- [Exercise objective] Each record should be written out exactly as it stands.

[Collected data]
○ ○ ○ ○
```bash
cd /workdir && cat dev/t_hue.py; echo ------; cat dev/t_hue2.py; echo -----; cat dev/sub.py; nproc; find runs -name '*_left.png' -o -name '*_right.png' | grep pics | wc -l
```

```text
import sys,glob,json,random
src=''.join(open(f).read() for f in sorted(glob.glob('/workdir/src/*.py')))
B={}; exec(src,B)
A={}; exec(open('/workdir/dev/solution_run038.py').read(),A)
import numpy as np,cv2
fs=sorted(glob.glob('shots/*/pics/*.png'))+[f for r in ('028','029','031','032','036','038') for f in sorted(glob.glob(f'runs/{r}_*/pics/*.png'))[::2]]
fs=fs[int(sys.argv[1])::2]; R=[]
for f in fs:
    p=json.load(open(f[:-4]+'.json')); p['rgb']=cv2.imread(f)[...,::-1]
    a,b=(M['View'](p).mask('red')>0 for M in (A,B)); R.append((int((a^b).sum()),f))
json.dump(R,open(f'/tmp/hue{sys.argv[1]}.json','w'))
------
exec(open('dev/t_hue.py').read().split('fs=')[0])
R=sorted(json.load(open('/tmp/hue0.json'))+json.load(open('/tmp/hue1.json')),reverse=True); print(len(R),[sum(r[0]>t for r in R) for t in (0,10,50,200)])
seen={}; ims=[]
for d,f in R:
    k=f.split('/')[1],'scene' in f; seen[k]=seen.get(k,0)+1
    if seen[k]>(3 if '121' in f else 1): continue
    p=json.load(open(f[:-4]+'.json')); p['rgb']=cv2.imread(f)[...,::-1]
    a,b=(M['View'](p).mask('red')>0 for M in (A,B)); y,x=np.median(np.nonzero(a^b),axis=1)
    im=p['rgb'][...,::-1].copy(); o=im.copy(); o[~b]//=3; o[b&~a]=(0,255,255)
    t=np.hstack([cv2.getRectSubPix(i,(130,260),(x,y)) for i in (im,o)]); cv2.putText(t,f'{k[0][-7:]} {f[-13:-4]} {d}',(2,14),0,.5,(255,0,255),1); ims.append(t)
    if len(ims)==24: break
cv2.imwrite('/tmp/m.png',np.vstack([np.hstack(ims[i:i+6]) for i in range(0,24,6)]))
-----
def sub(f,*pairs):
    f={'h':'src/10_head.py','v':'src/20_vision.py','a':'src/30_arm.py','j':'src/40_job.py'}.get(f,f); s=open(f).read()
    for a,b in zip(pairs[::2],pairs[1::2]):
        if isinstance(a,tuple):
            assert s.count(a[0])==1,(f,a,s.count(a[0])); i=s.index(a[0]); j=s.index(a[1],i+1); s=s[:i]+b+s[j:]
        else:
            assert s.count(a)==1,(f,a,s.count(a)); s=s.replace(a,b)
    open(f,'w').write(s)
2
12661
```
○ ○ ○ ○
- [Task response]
```bash
cd /workdir && cat dev/t_hue.py; echo ------; cat dev/t_hue2.py; echo -----; cat dev/sub.py; nproc; find runs -name '*_left.png' -o -name '*_right.png' | grep pics | wc -l
```

```text
import sys,glob,json,random
src=''.join(open(f).read() for f in sorted(glob.glob('/workdir/src/*.py')))
B={}; exec(src,B)
A={}; exec(open('/workdir/dev/solution_run038.py').read(),A)
import numpy as np,cv2
fs=sorted(glob.glob('shots/*/pics/*.png'))+[f for r in ('028','029','031','032','036','038') for f in sorted(glob.glob(f'runs/{r}_*/pics/*.png'))[::2]]
fs=fs[int(sys.argv[1])::2]; R=[]
for f in fs:
    p=json.load(open(f[:-4]+'.json')); p['rgb']=cv2.imread(f)[...,::-1]
    a,b=(M['View'](p).mask('red')>0 for M in (A,B)); R.append((int((a^b).sum()),f))
json.dump(R,open(f'/tmp/hue{sys.argv[1]}.json','w'))
------
exec(open('dev/t_hue.py').read().split('fs=')[0])
R=sorted(json.load(open('/tmp/hue0.json'))+json.load(open('/tmp/hue1.json')),reverse=True); print(len(R),[sum(r[0]>t for r in R) for t in (0,10,50,200)])
seen={}; ims=[]
for d,f in R:
    k=f.split('/')[1],'scene' in f; seen[k]=seen.get(k,0)+1
    if seen[k]>(3 if '121' in f else 1): continue
    p=json.load(open(f[:-4]+'.json')); p['rgb']=cv2.imread(f)[...,::-1]
    a,b=(M['View'](p).mask('red')>0 for M in (A,B)); y,x=np.median(np.nonzero(a^b),axis=1)
    im=p['rgb'][...,::-1].copy(); o=im.copy(); o[~b]//=3; o[b&~a]=(0,255,255)
    t=np.hstack([cv2.getRectSubPix(i,(130,260),(x,y)) for i in (im,o)]); cv2.putText(t,f'{k[0][-7:]} {f[-13:-4]} {d}',(2,14),0,.5,(255,0,255),1); ims.append(t)
    if len(ims)==24: break
cv2.imwrite('/tmp/m.png',np.vstack([np.hstack(ims[i:i+6]) for i in range(0,24,6)]))
-----
def sub(f,*pairs):
    f={'h':'src/10_head.py','v':'src/20_vision.py','a':'src/30_arm.py','j':'src/40_job.py'}.get(f,f); s=open(f).read()
    for a,b in zip(pairs[::2],pairs[1::2]):
        if isinstance(a,tuple):
            assert s.count(a[0])==1,(f,a,s.count(a[0])); i=s.index(a[0]); j=s.index(a[1],i+1); s=s[:i]+b+s[j:]
        else:
            assert s.count(a)==1,(f,a,s.count(a)); s=s.replace(a,b)
    open(f,'w').write(s)
2
12661
```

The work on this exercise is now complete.